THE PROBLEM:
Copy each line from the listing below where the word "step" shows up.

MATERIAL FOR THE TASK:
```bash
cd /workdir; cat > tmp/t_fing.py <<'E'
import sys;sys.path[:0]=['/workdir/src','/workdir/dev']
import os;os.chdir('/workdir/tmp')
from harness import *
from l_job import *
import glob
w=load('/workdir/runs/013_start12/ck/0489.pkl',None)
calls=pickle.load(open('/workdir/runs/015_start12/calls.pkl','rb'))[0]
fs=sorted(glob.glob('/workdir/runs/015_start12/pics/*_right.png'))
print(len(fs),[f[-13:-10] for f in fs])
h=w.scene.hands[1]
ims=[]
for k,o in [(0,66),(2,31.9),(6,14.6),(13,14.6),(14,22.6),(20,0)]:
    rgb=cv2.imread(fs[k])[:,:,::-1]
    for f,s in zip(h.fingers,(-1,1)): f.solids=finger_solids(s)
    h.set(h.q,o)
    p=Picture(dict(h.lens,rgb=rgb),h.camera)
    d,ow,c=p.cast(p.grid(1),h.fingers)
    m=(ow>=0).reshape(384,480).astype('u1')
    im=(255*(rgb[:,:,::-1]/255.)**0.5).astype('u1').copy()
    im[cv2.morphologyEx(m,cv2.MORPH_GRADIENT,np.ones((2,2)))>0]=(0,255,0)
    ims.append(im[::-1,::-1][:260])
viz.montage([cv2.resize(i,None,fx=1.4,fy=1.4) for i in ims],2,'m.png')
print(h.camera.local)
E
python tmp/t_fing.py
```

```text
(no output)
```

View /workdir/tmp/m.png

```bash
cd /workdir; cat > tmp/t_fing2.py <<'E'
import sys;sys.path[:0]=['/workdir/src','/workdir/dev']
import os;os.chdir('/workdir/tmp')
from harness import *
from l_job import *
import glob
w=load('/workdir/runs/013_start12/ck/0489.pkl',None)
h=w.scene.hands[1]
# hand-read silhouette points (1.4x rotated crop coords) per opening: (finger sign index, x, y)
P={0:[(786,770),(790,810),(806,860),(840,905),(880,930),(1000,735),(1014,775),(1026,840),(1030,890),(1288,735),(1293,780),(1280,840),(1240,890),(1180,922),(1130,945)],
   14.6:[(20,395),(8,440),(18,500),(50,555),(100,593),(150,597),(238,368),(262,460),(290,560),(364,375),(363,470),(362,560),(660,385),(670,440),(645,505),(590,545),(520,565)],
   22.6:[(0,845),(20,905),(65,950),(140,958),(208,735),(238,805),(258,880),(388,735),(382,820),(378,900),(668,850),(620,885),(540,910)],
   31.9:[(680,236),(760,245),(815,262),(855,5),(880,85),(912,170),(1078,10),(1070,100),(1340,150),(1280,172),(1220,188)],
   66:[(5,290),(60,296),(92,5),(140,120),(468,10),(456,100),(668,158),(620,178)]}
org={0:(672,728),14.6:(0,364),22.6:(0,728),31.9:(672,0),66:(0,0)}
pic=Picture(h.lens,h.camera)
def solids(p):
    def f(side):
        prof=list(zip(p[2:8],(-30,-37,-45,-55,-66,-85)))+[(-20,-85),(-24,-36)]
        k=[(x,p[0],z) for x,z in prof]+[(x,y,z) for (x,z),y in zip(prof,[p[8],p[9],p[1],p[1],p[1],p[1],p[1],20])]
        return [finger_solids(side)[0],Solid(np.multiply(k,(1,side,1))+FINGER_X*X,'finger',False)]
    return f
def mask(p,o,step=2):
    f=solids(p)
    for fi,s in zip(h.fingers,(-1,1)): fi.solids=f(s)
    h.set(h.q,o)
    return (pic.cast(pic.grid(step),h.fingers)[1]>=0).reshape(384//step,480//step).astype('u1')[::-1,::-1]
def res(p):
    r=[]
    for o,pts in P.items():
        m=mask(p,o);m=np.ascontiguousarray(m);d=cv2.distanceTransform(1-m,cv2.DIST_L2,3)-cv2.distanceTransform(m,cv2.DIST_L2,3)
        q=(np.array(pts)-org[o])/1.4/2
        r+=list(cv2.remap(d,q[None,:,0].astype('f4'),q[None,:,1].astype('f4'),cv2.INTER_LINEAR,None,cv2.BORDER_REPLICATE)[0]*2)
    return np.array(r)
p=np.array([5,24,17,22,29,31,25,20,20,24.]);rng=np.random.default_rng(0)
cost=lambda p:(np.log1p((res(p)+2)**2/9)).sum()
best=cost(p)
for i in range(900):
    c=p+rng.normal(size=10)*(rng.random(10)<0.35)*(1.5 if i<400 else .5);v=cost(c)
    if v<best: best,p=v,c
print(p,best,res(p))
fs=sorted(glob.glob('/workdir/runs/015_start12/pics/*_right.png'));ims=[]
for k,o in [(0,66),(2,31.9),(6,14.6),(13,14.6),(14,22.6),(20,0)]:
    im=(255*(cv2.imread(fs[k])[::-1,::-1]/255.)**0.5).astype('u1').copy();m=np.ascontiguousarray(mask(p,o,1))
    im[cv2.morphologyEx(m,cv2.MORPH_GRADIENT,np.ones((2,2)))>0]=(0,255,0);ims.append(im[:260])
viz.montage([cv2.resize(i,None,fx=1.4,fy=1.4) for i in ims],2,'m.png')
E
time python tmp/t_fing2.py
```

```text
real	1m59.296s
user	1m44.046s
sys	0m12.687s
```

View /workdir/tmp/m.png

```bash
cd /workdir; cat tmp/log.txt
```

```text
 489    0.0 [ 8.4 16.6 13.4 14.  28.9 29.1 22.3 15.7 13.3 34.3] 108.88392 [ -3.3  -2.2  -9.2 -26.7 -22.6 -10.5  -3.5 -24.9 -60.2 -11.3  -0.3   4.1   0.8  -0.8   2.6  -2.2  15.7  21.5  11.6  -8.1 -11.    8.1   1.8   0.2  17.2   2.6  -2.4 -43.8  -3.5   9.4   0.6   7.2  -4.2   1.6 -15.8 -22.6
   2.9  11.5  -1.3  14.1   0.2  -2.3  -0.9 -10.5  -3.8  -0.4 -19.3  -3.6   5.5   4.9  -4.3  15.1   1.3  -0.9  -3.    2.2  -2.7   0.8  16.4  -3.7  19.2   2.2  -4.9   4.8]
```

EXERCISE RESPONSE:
def mask(p,o,step=2):
    return (pic.cast(pic.grid(step),h.fingers)[1]>=0).reshape(384//step,480//step).astype('u1')[::-1,::-1]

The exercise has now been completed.